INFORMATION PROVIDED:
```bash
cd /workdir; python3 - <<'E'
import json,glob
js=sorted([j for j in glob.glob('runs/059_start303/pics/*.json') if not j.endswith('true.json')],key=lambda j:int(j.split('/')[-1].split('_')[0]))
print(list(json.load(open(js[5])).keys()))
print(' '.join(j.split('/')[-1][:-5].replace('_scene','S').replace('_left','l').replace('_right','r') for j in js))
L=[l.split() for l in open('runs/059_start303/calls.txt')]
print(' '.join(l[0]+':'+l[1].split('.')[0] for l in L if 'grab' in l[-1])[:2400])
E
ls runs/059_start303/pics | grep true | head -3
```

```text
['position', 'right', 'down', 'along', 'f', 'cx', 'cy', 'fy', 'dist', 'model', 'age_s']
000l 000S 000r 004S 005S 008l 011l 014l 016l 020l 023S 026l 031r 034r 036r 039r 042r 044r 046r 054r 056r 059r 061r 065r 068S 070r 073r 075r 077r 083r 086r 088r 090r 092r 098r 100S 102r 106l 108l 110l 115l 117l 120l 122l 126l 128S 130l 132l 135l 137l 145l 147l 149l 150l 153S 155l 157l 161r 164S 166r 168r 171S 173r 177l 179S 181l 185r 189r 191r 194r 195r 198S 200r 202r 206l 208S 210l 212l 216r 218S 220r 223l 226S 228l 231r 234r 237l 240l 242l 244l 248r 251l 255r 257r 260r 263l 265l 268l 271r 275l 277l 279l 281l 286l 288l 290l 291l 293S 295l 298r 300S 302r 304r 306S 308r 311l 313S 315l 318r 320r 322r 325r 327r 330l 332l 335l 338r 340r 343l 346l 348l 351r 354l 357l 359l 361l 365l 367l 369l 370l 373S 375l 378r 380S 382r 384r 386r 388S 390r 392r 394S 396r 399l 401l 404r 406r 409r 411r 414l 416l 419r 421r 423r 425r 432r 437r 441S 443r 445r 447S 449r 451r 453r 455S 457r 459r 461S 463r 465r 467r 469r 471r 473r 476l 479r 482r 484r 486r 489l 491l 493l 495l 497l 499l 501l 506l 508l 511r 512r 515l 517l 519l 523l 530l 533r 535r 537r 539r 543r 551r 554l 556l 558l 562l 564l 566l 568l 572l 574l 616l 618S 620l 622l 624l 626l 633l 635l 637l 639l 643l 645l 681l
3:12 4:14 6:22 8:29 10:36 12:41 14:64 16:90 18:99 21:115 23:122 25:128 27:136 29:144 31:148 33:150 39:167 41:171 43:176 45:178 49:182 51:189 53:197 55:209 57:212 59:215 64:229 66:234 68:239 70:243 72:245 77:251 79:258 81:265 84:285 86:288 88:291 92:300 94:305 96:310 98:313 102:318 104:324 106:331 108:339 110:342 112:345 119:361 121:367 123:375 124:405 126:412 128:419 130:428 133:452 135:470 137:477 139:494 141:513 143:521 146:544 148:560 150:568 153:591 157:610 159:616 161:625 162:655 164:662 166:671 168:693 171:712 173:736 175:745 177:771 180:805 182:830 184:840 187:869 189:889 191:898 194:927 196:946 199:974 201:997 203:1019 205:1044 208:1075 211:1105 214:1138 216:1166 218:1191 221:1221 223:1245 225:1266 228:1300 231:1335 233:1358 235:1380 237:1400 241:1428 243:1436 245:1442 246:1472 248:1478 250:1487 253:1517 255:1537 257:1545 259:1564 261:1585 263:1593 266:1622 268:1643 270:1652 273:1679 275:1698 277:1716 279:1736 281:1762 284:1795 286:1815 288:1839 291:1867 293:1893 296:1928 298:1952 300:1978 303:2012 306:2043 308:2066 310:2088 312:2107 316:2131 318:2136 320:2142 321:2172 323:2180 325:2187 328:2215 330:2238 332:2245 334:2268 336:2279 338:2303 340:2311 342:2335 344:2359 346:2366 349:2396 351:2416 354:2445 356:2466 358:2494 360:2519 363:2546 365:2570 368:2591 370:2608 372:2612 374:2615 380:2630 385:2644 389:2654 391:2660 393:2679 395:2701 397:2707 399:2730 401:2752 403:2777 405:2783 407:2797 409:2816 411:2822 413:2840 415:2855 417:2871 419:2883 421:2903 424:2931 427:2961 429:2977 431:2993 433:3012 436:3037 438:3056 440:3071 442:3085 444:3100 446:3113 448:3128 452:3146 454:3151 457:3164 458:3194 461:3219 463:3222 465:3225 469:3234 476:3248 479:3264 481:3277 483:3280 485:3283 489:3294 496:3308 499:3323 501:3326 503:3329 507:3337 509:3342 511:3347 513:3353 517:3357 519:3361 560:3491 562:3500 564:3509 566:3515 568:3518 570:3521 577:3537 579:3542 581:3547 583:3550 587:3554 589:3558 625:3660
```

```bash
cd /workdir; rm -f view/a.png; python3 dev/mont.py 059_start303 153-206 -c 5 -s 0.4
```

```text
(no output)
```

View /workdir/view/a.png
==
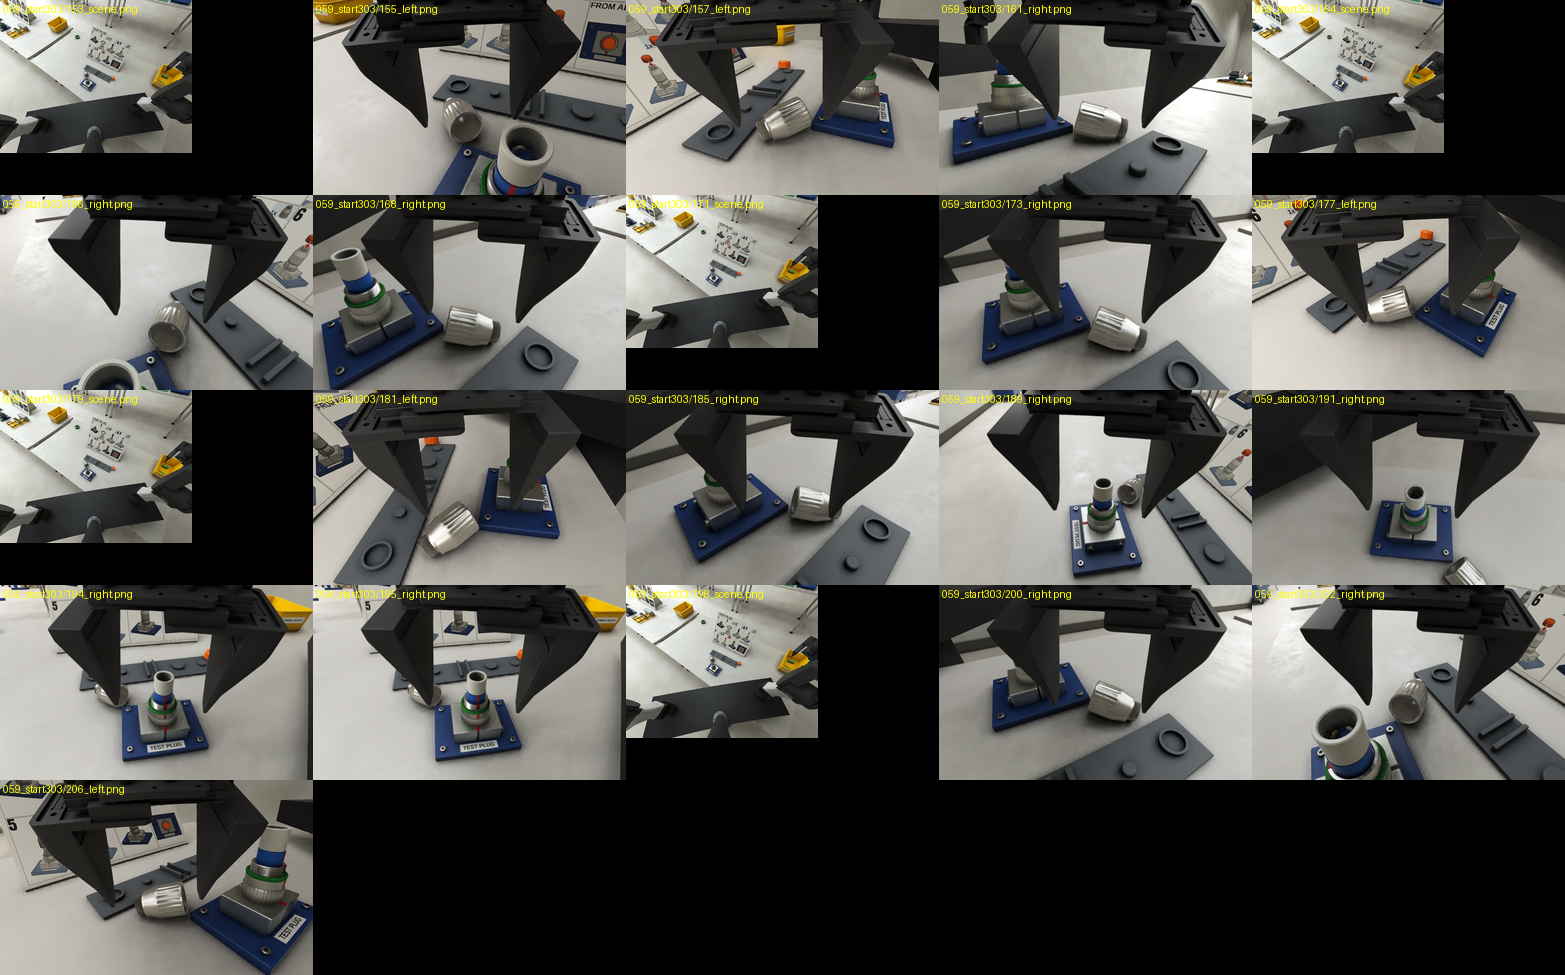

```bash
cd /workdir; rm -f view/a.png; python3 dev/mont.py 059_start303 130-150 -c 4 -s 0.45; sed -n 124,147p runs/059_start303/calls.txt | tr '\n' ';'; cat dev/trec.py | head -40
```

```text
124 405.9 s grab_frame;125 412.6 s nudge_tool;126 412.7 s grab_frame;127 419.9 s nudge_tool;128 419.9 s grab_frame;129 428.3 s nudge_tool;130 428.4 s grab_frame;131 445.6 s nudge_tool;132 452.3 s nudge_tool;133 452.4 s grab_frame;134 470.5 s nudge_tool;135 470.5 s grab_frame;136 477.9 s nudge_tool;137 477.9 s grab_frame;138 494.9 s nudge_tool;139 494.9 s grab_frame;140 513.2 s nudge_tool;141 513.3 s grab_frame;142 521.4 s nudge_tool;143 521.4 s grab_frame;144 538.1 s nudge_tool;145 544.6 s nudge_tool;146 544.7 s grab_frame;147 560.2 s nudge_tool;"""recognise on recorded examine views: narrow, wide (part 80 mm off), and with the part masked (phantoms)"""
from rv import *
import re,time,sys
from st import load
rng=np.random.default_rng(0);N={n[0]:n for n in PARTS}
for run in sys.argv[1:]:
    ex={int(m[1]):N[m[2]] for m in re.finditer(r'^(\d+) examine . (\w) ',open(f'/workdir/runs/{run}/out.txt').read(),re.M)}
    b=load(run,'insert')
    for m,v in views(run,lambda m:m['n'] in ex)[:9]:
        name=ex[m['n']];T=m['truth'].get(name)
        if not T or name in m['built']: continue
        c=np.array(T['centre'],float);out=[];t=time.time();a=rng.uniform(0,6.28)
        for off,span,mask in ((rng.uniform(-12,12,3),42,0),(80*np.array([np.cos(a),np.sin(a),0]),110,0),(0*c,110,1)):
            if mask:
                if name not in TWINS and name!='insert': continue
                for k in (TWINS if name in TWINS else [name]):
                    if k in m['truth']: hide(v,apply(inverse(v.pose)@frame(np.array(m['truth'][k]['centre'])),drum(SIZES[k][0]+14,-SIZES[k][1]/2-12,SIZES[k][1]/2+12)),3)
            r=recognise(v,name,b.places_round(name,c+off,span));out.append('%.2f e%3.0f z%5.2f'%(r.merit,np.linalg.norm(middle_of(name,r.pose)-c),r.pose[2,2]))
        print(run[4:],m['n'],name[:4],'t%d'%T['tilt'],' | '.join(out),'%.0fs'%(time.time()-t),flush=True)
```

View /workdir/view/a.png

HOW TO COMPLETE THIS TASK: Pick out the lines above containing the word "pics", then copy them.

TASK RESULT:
js=sorted([j for j in glob.glob('runs/059_start303/pics/*.json') if not j.endswith('true.json')],key=lambda j:int(j.split('/')[-1].split('_')[0]))
ls runs/059_start303/pics | grep true | head -3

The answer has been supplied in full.